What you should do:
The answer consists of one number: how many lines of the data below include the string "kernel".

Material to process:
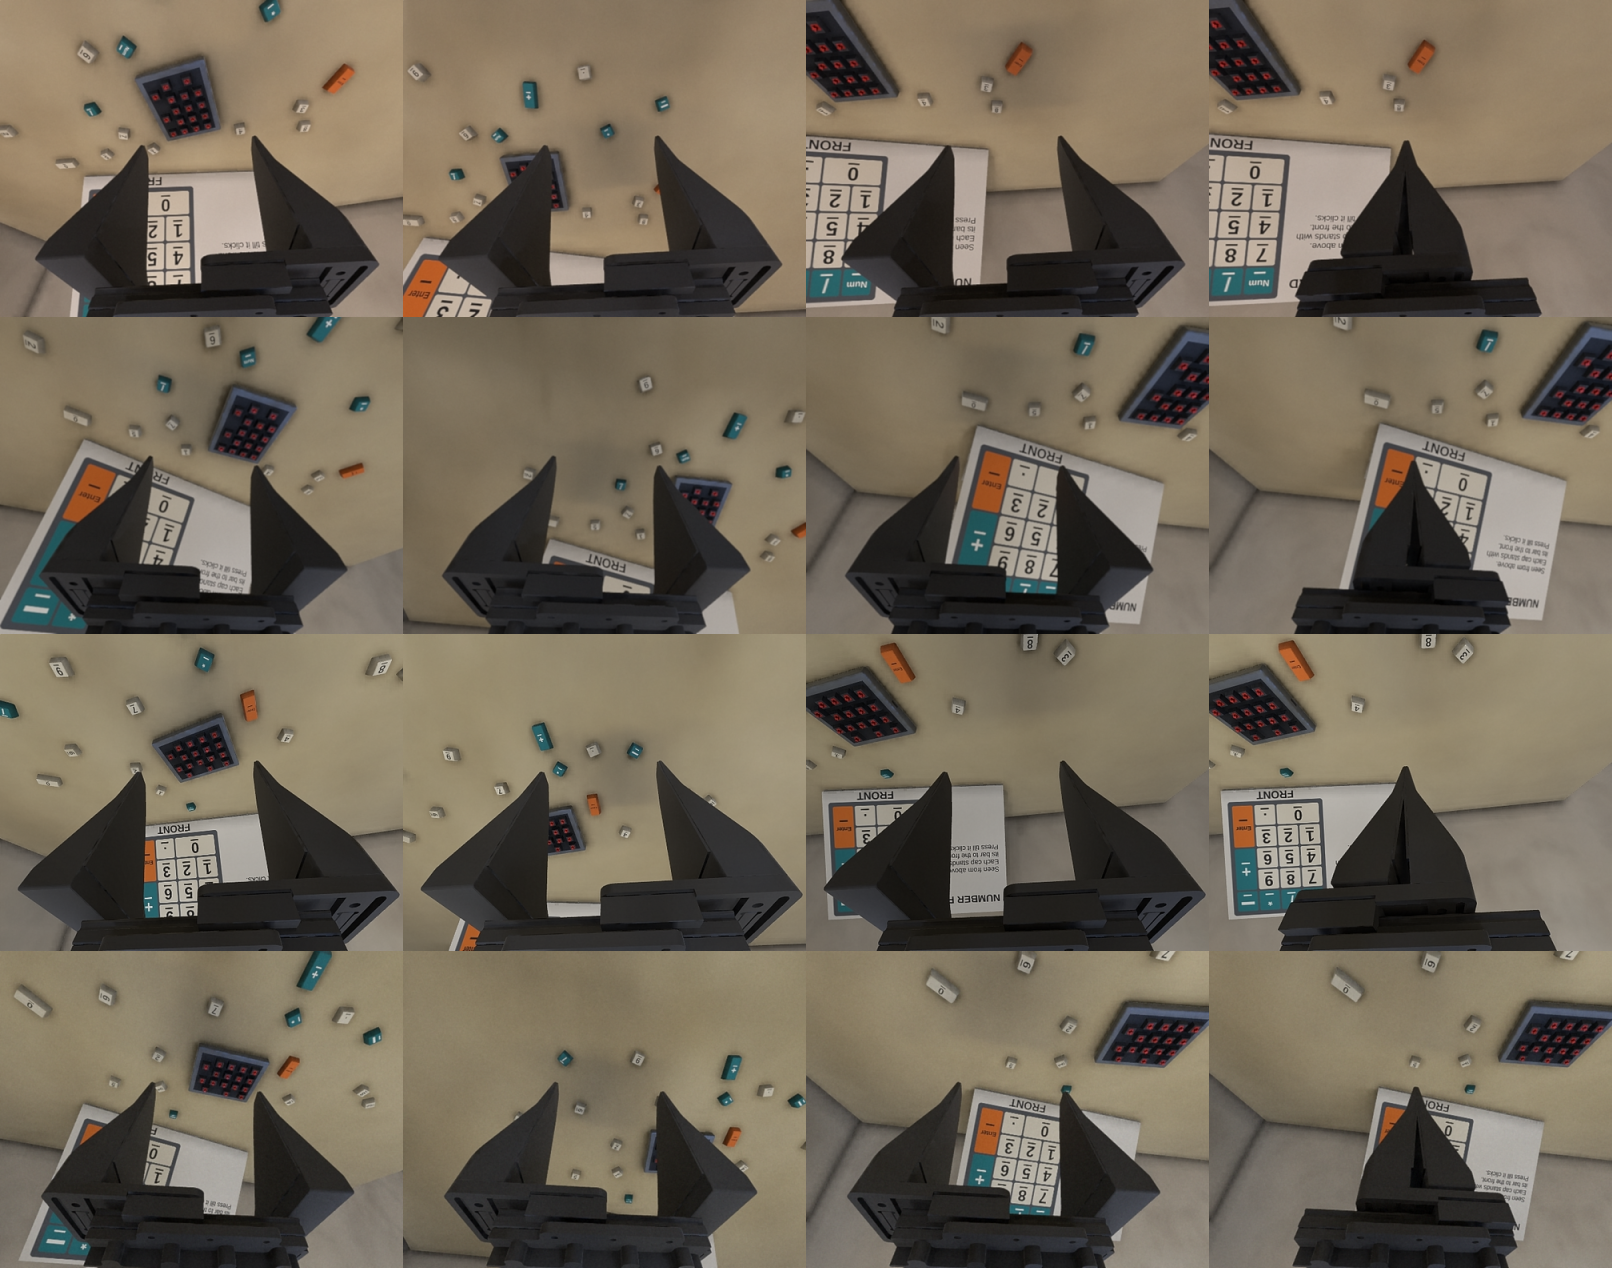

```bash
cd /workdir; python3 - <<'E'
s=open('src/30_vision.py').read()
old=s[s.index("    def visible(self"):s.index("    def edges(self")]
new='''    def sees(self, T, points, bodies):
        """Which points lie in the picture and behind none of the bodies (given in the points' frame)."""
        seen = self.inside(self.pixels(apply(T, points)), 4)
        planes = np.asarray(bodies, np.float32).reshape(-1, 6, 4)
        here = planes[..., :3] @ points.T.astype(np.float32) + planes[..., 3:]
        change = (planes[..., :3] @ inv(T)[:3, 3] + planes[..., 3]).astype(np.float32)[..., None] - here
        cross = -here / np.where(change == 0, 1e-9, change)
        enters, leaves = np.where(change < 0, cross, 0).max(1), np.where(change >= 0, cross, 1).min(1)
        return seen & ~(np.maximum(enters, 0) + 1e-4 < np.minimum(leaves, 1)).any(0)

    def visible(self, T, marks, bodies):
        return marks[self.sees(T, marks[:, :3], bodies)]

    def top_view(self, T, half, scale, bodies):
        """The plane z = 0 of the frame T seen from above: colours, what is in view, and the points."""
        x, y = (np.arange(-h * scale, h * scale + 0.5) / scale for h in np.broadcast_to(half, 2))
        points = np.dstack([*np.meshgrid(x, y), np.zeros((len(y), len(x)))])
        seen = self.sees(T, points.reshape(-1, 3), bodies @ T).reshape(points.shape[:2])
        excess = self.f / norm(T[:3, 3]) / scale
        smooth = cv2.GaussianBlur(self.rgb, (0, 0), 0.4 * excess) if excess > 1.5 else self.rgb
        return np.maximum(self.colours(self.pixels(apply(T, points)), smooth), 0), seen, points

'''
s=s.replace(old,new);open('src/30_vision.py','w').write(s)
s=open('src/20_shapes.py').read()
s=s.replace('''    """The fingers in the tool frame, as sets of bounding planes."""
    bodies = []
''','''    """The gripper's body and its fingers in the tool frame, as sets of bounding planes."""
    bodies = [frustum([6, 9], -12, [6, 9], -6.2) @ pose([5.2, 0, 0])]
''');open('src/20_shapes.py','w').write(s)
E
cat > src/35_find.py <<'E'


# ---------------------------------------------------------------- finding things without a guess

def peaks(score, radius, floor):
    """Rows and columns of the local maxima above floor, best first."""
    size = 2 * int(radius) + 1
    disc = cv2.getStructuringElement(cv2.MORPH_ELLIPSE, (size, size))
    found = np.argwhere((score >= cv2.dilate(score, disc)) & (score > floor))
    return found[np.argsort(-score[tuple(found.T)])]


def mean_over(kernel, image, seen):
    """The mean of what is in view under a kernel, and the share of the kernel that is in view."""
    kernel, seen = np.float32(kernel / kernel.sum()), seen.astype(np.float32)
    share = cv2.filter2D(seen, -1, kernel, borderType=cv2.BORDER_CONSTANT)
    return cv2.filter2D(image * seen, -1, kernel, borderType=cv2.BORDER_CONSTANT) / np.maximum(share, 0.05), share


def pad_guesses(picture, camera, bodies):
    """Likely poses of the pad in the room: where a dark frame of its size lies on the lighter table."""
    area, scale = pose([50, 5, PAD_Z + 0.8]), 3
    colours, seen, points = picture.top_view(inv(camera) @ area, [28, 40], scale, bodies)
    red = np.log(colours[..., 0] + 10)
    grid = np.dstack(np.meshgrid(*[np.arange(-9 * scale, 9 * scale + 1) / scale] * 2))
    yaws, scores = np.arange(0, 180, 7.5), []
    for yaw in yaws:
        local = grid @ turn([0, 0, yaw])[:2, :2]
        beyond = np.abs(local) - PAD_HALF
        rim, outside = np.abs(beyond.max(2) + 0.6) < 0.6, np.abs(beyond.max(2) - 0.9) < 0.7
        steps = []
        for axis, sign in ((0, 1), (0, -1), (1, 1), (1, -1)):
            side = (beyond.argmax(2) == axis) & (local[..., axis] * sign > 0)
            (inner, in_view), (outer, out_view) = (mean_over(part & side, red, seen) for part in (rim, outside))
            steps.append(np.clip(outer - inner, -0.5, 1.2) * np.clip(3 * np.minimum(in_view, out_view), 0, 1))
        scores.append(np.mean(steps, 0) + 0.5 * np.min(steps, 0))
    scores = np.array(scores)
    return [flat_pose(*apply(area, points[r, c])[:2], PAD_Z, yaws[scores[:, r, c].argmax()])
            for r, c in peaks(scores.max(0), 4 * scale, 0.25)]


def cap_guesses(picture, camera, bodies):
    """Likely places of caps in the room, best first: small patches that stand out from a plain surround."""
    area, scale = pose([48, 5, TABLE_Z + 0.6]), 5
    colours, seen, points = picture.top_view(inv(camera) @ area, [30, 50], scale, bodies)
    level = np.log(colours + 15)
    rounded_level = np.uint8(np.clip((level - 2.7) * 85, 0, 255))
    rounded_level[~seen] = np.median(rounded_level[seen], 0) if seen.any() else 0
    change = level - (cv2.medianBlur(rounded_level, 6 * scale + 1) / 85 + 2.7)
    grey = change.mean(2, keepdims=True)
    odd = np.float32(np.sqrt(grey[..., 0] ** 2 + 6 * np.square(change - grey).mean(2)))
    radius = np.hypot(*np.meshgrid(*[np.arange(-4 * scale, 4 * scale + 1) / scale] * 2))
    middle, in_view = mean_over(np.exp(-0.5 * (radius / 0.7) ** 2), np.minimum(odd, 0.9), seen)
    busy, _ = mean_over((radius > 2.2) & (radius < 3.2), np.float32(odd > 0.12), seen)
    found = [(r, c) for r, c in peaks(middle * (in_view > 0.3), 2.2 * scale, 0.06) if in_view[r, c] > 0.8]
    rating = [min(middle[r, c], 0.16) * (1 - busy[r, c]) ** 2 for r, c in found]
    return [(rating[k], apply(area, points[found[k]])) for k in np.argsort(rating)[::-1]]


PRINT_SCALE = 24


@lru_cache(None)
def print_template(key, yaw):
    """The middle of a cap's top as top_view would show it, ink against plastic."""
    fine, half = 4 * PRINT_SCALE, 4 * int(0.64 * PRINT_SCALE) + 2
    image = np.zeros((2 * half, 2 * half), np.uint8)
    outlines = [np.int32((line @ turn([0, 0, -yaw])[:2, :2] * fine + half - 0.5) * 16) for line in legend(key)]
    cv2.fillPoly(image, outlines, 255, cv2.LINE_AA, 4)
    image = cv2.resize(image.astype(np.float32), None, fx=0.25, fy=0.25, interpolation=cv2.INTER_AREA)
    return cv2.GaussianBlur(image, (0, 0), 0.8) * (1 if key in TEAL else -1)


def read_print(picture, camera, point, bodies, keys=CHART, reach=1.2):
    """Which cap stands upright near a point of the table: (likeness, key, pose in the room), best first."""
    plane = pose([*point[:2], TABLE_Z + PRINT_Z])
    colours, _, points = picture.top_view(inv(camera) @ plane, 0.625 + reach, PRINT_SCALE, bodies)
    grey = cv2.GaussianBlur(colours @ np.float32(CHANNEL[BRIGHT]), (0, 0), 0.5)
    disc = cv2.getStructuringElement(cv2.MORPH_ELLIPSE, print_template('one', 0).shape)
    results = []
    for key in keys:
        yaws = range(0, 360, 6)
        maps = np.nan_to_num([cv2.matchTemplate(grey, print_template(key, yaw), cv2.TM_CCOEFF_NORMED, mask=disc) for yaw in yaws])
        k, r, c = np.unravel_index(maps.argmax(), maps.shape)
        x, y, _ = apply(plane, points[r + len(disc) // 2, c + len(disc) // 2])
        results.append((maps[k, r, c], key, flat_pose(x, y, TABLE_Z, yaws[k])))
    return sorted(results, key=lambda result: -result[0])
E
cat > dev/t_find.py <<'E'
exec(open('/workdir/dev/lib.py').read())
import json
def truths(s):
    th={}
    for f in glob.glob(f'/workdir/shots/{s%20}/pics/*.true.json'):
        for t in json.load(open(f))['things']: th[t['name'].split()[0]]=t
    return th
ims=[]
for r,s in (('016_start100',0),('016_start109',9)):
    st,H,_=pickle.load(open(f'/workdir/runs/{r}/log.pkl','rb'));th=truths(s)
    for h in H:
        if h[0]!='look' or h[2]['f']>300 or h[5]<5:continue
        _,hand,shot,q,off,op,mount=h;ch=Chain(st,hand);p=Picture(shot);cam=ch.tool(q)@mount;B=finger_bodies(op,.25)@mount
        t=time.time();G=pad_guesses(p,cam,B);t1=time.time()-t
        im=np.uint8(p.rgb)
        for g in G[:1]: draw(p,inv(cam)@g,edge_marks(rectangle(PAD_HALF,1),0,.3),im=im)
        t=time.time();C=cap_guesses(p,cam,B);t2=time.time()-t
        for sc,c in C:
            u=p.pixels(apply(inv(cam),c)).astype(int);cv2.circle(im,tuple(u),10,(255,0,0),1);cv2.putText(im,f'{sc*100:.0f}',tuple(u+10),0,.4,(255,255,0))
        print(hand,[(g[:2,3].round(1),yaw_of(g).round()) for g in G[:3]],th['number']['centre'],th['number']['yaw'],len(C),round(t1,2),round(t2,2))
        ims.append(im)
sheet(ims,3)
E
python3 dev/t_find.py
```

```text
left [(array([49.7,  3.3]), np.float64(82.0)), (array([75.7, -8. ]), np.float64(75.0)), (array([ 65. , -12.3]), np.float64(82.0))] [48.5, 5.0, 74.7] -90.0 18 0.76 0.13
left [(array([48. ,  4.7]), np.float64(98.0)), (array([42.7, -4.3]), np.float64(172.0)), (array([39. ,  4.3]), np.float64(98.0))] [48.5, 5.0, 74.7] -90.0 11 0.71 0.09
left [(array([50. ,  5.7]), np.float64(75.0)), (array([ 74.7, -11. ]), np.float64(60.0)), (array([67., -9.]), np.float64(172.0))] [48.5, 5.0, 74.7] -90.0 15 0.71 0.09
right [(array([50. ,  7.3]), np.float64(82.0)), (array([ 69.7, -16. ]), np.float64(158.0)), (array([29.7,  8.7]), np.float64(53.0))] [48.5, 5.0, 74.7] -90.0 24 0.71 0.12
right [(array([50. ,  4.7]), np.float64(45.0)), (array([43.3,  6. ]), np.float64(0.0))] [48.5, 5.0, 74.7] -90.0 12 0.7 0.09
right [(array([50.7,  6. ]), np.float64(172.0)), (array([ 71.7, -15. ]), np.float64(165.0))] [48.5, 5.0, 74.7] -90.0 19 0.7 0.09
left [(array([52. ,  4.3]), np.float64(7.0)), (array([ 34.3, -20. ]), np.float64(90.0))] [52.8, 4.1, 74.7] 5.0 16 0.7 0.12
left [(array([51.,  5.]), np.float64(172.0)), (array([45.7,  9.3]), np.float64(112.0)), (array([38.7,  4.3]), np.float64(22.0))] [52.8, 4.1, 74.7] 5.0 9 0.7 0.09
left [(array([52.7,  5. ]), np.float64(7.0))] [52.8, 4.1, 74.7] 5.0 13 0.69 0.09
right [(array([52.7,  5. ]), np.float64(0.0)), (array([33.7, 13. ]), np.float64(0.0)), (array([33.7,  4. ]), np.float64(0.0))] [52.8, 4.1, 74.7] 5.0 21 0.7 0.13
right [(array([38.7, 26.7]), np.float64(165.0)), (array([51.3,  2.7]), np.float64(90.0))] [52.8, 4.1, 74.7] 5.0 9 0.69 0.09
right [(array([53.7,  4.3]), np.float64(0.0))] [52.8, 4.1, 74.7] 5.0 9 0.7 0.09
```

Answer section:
5